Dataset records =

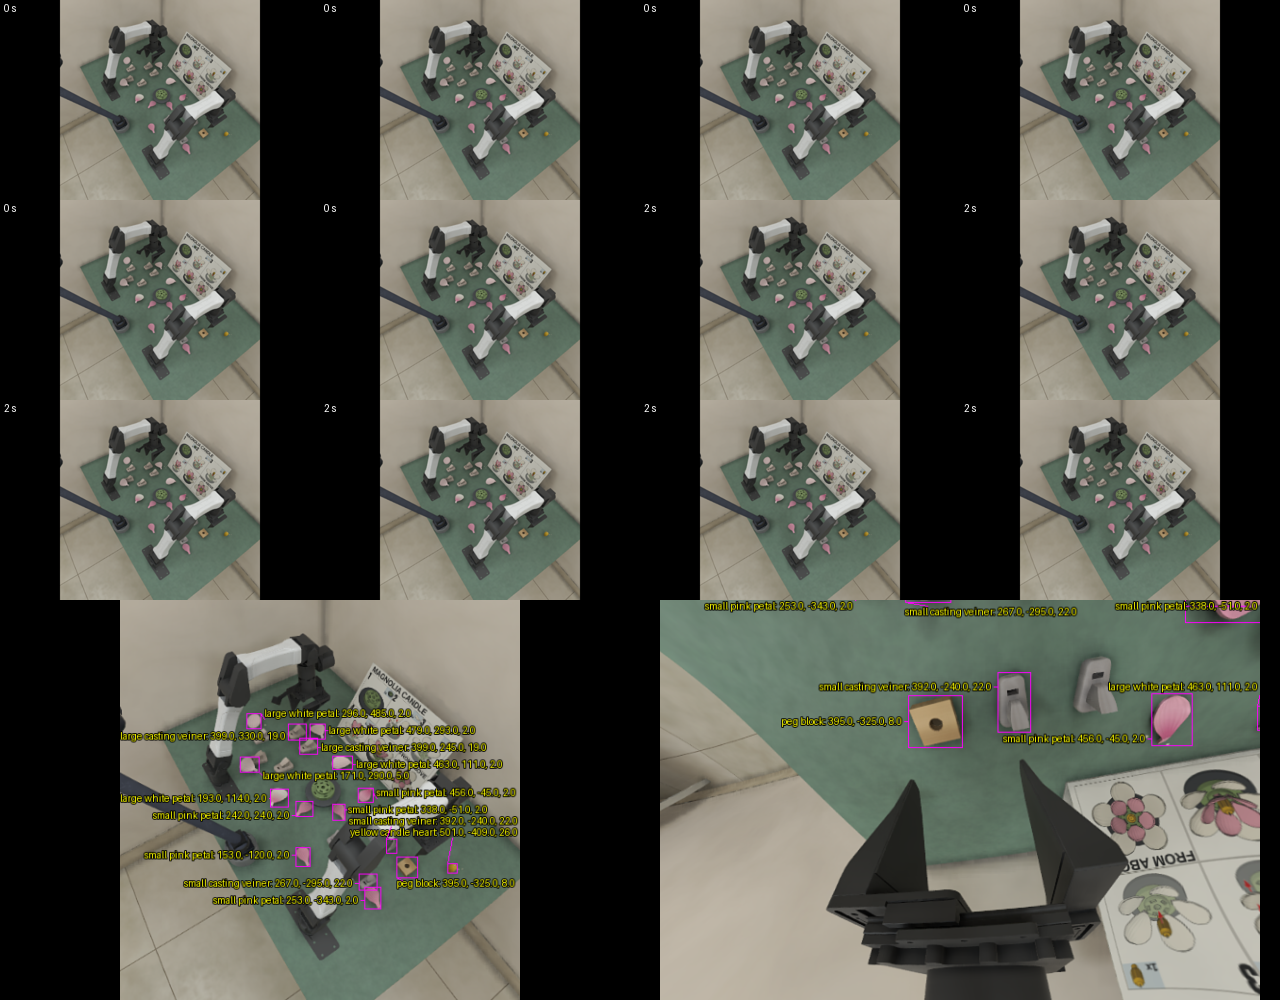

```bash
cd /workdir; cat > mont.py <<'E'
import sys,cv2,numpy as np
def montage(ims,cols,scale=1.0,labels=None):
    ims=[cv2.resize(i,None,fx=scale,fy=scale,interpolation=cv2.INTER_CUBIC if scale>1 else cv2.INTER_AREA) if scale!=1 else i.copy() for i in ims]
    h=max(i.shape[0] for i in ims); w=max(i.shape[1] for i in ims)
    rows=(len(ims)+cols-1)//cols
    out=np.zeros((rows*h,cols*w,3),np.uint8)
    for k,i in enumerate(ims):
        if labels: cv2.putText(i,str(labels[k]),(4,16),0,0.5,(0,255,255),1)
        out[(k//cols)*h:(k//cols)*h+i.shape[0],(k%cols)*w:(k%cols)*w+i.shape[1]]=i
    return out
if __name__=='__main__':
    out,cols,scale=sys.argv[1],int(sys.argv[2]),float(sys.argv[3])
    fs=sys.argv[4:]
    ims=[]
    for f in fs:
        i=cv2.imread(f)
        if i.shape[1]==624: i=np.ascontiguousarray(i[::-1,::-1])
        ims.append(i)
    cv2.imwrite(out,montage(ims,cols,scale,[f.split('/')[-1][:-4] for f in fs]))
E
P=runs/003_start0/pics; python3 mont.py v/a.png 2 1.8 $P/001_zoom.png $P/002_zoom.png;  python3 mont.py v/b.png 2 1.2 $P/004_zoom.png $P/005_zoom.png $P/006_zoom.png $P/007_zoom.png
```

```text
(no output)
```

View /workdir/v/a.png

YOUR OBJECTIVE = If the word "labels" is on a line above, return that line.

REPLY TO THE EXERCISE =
def montage(ims,cols,scale=1.0,labels=None):
        if labels: cv2.putText(i,str(labels[k]),(4,16),0,0.5,(0,255,255),1)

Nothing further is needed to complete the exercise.